A poetisa se afirma, não somente no âmbito do lirismo feminino, como no panorama da literatura seiscentista como uma das poetisas mais bem dotadas no manejo da palavra poética, mantendo um equilíbrio e um comedimento formais nos quais se diluem as excrescências do verso gongórico. Do seu livro Obras Várias e Admiráveis, foi colhido o poema Mortal doença, no qual pode ser observada a habilidade da autora na utilização da metáfora barroca.
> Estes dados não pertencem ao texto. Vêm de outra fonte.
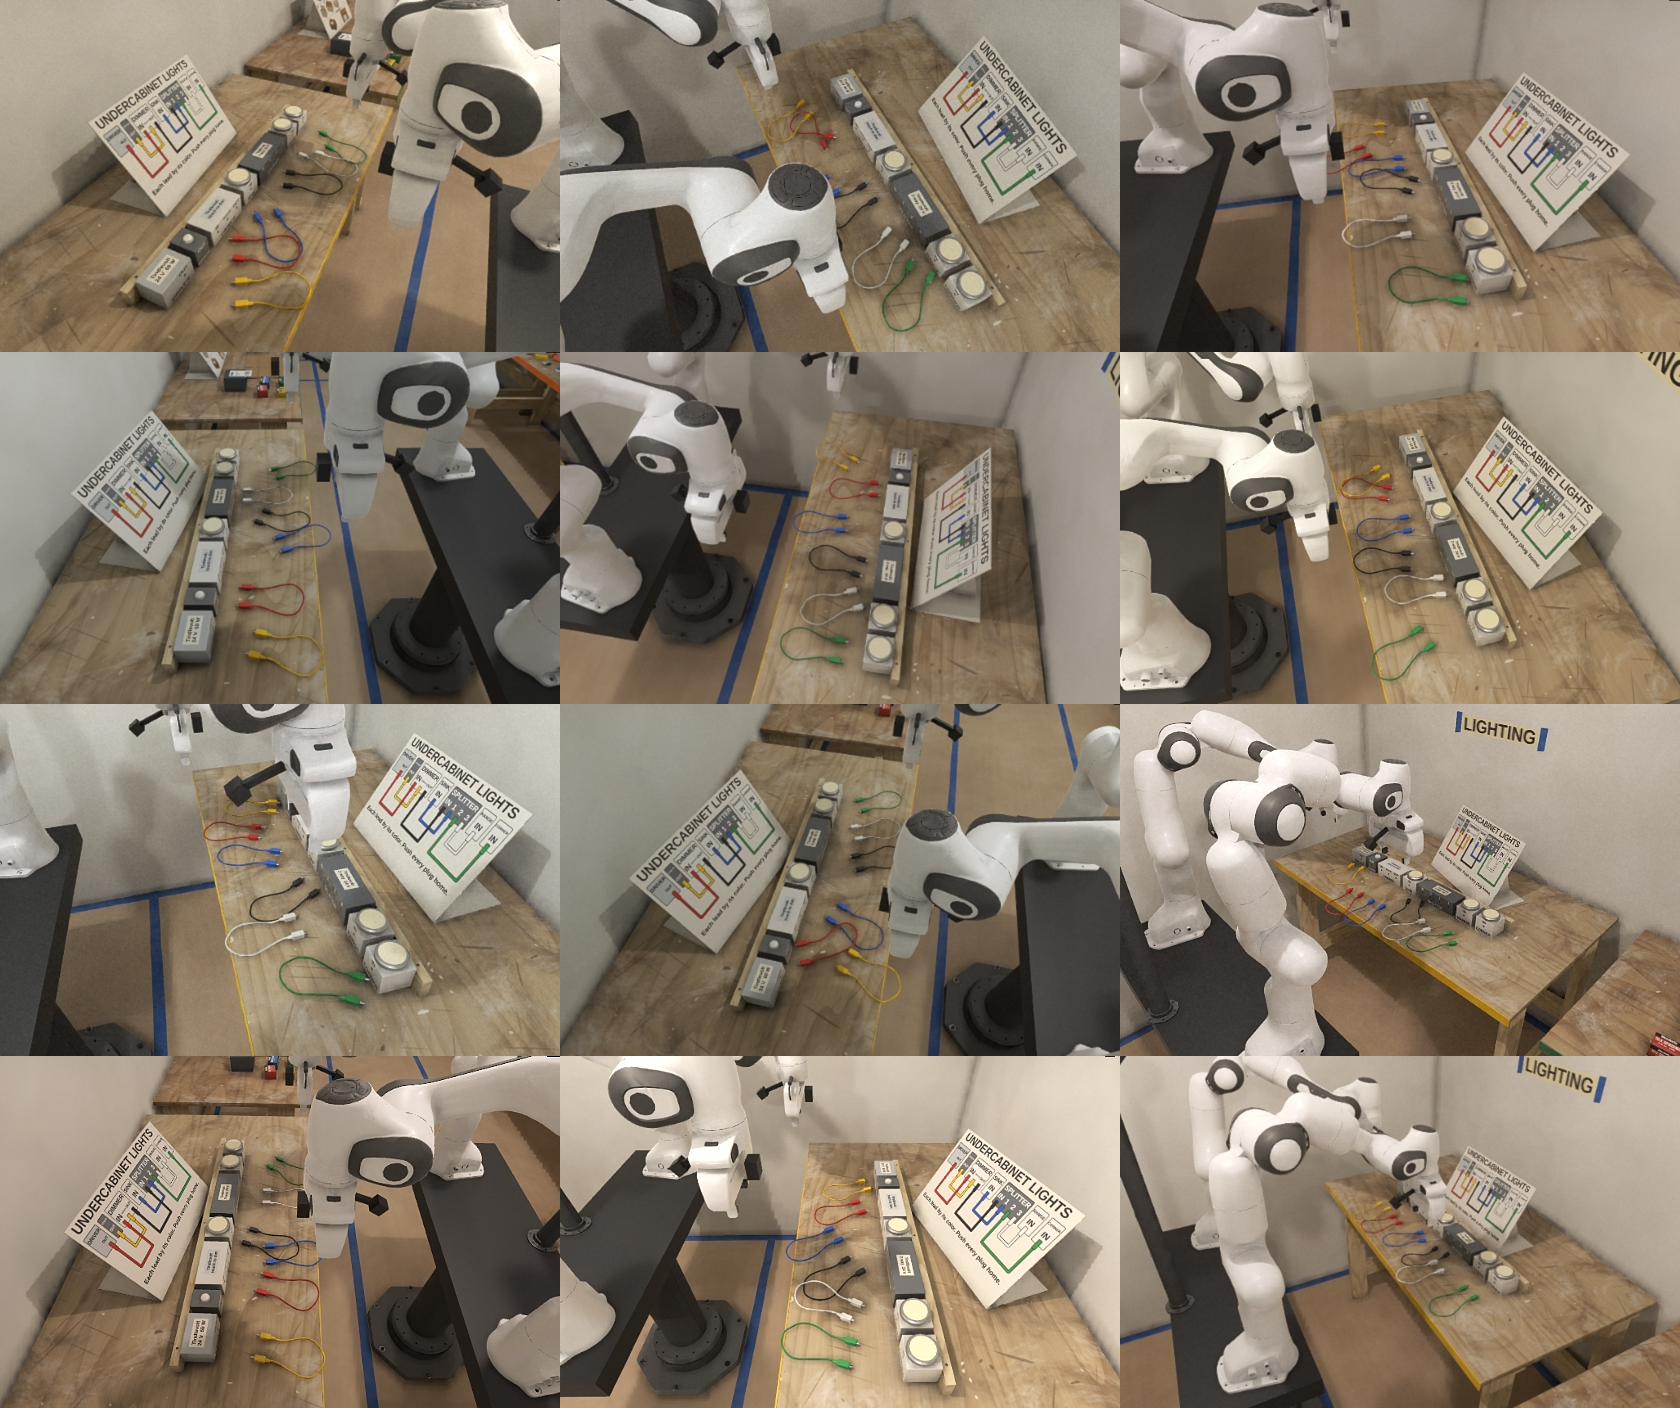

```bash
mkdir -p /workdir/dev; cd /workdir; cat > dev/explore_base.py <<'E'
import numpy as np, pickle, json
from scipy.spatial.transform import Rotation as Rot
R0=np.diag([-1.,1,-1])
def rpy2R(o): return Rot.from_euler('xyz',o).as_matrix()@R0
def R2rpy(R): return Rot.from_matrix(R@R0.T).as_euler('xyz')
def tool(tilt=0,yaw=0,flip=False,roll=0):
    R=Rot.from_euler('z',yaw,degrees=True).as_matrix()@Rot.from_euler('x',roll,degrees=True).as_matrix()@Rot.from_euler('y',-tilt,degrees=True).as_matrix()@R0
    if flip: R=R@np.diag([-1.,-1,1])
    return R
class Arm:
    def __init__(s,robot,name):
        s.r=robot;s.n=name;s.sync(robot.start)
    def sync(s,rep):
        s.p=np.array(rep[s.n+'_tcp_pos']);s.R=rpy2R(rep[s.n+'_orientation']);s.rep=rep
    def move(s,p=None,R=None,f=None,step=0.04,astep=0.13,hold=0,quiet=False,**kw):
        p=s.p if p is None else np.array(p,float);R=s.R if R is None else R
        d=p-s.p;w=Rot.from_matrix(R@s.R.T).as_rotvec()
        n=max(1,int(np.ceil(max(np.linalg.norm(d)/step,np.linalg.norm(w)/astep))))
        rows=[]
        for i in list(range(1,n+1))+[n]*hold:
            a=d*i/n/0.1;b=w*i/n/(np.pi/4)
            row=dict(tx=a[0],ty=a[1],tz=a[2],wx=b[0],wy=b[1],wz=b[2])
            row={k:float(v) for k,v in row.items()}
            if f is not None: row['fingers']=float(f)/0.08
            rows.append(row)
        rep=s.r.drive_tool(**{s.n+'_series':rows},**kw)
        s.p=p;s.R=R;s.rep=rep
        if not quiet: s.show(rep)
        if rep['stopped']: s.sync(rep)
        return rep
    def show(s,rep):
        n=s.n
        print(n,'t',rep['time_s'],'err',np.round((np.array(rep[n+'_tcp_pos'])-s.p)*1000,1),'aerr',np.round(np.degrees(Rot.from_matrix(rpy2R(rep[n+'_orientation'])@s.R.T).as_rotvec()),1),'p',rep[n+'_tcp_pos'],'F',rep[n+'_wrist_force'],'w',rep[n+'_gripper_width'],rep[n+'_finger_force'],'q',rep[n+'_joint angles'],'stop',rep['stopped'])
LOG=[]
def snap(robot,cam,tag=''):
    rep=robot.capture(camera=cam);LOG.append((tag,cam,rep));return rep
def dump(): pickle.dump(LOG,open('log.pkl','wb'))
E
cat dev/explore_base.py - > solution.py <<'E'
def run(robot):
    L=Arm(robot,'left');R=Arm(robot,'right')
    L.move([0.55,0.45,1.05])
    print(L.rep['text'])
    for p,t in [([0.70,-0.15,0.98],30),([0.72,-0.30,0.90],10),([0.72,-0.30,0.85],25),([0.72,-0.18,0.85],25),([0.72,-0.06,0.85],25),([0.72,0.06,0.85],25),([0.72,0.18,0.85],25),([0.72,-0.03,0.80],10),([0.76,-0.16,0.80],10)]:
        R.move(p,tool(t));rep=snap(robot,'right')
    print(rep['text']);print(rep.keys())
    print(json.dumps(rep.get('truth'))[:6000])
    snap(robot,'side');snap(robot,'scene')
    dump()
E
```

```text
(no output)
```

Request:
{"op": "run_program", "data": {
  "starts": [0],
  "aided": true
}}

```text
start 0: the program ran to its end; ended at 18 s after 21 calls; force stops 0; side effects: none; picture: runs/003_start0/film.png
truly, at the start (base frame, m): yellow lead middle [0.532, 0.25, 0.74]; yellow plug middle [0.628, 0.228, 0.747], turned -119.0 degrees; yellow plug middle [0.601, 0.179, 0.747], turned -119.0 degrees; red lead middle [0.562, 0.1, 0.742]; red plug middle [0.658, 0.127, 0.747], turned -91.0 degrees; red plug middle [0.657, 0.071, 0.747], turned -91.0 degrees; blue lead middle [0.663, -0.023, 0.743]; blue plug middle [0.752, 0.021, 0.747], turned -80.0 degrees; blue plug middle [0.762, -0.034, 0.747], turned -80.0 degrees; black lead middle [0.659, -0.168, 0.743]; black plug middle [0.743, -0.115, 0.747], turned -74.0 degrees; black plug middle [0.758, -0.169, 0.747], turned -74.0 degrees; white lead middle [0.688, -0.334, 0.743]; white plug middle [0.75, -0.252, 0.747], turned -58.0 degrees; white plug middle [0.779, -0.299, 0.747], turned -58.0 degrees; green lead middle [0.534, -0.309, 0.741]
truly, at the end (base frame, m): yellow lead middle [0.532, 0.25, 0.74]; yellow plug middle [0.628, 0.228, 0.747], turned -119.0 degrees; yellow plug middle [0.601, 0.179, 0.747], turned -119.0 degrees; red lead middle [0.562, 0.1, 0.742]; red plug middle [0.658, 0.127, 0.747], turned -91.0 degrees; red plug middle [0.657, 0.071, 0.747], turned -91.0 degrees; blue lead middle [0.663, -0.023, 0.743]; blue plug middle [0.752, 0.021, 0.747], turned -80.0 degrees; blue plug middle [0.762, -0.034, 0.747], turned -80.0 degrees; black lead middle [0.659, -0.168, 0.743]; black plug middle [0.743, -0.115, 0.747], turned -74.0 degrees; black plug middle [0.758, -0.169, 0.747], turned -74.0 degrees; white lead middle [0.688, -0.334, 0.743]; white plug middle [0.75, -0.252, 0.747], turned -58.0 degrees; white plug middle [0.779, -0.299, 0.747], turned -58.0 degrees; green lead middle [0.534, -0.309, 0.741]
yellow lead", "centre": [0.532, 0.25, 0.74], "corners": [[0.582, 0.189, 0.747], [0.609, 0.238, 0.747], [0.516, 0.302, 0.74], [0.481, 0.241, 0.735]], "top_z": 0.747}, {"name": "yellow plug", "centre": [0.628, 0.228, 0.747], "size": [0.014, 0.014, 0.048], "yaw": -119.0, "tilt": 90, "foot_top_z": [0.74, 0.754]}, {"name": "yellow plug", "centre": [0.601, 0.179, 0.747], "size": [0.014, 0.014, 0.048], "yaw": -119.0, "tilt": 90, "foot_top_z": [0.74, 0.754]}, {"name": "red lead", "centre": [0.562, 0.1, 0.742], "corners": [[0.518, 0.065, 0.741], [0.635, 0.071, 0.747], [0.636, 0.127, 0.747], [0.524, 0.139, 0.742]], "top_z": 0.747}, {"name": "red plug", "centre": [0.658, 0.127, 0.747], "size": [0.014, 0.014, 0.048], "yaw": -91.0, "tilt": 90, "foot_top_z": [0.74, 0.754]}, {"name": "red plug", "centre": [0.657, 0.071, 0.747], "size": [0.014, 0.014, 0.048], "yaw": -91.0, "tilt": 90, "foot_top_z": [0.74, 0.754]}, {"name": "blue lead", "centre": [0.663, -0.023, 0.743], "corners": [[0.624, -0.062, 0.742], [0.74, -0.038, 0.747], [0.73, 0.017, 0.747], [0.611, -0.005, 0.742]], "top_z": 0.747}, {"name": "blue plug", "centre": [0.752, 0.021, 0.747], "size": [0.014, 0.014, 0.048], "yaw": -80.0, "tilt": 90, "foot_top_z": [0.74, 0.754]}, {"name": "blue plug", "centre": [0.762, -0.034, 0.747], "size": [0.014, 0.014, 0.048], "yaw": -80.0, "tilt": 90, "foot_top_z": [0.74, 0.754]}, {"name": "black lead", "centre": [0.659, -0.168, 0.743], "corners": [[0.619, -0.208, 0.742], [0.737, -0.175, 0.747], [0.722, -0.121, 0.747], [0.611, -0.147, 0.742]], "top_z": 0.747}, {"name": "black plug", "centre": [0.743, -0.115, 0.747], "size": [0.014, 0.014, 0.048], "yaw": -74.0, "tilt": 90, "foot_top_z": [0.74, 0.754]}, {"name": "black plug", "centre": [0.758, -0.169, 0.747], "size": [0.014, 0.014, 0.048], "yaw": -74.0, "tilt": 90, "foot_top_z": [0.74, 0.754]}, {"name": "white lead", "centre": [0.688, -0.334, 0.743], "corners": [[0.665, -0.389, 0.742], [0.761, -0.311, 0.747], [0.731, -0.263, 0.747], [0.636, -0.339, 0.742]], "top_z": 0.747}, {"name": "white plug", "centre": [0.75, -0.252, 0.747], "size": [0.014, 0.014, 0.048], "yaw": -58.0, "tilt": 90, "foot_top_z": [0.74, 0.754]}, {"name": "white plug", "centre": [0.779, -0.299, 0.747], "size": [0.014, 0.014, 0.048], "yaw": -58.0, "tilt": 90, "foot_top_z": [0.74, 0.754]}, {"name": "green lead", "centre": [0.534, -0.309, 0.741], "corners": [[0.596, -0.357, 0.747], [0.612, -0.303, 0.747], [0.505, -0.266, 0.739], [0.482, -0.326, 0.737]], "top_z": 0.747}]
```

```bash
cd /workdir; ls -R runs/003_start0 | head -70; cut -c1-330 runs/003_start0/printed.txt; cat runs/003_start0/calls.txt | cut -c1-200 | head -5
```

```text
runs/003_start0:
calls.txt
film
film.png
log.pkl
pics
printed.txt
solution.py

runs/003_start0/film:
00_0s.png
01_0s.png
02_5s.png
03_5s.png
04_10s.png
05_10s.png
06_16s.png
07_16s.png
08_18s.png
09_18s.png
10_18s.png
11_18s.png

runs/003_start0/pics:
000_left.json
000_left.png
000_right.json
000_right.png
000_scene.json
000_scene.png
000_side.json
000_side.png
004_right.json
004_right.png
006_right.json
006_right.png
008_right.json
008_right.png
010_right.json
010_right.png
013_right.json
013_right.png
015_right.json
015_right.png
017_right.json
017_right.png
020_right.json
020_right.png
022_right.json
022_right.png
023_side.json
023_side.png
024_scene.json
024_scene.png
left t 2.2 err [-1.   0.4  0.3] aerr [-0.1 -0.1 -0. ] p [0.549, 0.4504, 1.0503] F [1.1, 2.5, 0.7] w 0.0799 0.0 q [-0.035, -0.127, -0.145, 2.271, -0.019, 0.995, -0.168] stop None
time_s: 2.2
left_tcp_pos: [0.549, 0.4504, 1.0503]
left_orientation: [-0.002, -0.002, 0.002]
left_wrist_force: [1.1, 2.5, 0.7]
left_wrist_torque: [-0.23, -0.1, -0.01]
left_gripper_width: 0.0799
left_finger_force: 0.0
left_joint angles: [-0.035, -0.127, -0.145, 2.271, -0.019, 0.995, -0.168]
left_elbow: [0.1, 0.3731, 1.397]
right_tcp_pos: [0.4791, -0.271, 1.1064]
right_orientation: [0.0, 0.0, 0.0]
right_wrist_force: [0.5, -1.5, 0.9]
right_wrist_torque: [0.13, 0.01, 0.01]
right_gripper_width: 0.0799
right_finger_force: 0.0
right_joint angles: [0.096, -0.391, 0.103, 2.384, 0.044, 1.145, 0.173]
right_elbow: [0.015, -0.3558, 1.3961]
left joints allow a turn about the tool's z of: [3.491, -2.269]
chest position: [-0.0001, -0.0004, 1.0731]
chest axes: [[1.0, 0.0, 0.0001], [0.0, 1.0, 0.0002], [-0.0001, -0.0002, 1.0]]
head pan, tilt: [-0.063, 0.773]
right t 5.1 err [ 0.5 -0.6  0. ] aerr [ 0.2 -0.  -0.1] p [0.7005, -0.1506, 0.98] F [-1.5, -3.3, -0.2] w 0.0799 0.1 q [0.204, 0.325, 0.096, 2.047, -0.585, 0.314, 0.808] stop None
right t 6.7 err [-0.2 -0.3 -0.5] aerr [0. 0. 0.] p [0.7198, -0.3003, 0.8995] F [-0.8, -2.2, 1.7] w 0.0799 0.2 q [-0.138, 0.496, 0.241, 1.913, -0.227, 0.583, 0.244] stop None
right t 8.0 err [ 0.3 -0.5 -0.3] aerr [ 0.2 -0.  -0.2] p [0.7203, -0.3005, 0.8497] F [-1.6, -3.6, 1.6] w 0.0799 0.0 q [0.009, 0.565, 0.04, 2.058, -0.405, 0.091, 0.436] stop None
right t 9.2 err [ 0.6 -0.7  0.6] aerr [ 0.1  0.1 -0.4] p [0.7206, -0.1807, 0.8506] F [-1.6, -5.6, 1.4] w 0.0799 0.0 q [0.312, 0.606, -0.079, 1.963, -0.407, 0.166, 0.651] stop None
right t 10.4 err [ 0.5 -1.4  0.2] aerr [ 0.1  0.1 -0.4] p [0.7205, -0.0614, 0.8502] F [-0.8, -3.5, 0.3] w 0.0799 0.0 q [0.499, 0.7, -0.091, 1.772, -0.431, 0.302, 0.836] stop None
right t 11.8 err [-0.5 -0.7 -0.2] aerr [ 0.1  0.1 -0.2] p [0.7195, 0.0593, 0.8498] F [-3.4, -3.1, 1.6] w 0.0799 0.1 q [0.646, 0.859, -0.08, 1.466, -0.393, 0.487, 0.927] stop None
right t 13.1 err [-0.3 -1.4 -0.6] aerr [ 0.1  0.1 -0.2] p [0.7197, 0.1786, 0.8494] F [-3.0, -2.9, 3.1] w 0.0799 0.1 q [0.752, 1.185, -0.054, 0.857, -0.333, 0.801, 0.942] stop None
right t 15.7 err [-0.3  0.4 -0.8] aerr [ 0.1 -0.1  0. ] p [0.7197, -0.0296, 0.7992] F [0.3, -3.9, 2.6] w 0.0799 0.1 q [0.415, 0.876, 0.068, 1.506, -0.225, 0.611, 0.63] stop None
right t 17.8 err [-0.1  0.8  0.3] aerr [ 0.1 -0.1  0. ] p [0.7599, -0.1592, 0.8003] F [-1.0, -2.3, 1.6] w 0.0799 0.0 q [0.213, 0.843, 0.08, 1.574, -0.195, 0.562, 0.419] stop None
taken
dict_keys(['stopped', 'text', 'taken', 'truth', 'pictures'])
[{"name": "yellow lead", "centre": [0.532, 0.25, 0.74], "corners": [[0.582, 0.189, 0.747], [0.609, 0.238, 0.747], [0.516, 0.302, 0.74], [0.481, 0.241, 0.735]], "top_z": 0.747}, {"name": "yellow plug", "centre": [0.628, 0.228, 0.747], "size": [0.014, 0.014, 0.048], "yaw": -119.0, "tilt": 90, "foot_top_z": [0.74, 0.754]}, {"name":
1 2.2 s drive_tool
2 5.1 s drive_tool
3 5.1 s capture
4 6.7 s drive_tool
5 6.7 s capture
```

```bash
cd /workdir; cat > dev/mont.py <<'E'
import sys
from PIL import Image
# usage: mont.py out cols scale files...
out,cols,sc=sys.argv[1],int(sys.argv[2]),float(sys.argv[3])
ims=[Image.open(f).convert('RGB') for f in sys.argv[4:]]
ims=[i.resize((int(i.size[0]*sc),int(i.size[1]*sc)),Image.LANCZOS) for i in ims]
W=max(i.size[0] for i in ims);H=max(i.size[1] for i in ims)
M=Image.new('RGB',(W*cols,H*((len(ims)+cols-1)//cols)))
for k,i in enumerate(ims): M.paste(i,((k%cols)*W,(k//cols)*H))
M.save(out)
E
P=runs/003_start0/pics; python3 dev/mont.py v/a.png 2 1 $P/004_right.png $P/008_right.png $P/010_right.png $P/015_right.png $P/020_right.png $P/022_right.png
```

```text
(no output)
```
O poema, como um todo, se organiza a partir do uso reiterado de metáforas da doença consumidora, ou seja, do significado do pecado por ela representado. O recurso à repetição, tão do gosto barroco, e do gerúndio no final de cada verso da primeira, terceira e quarta estrofes, intensifica o sentido da ação por ele expressa. Fato este decorrente da idéia de sua continuidade, de seu prolongamento no tempo, em contraste com os verbos no tempo presente, utilizados no refrão, acompanhado do advérbio já, conferindo à temporalidade da ação um caráter imediato e definitivo. O paralelismo da construção dos versos e do refrão, tanto confere à noção do pecado um caráter obsessivo, quanto remete para a construção própria das ladainhas, sugerida e reforçada pela construção anafórica do poema:
MORTAL DOENÇA
Na febre do amor próprio estou ardendo,
No frio da tibieza tiritando,
No fastio ao bem desfalecendo,
Na sezão do meu mal delirando,
Na fraqueza do ser vou falecendo,
Na inchação da soberba arrebentando.
Na dureza do peito atormendada,
Na sede dos alívios consumida,
No sono da preguiça amadornada,
No desmaio à razão amortecida,
Nos temores da morte trespassada,
No soluço do pranto esmorecida,
Já morro, já feneço, já termino,
Vão-me chamar o Médico Divino.
Na dor de ver-me assim, vou desfazendo,
Nos sintomas do mal descoroçoando,
Na sezão de meu dano estou tremendo,
No risco da doença imaginando,
No fervor de querer-me enardecendo,
Na tristeza de ver-me sufocando,
Já morro, já feneço, já termino,
Vão-me chamar o Médico Divino.
Vou ao pasmo do mal emudecendo,
À sombra da vontade vou cegando,
Aos gritos do delito emouquecendo,
Na tristeza de ver-me sufocando,
Já morro, já feneço, já termino,
Vão-me chamar o Médico Divino.
Além de escrever na língua materna, a poetisa compôs muitos poemas em castelhano, alguns insertos em sua obra Enganos do Bosque. Dentre eles, chama a atenção o que se segue por sua curiosa construção, espécie de glosa cujos versos do mote vão sendo desmembrados e usados como fecho de cada estrofe:
Cobri-me de flores,
Que muero de amores.
Por que de mi aliento el ayre
No lleve el olor sublime,
Cobridme
Sea, porque todo es uno
Alientos de amor y olores
De flores
De azucenas y jasmines
Aqui la mortaja espero,
Que muero.
Si me perguntais de que
Respondo, en dulces rigores:
De amores
Os poemas de Sóror Maria do Céu encontram-se disseminados por textos narrativos em prosa de caráter alegórico como A Preciosa (1731); Enganos do Bosque, Desenganos do Rio (1736-1741), e ainda em um volume que reúne textos diversos e foi publicado com o título de Obras Várias e Admiráveis (1735).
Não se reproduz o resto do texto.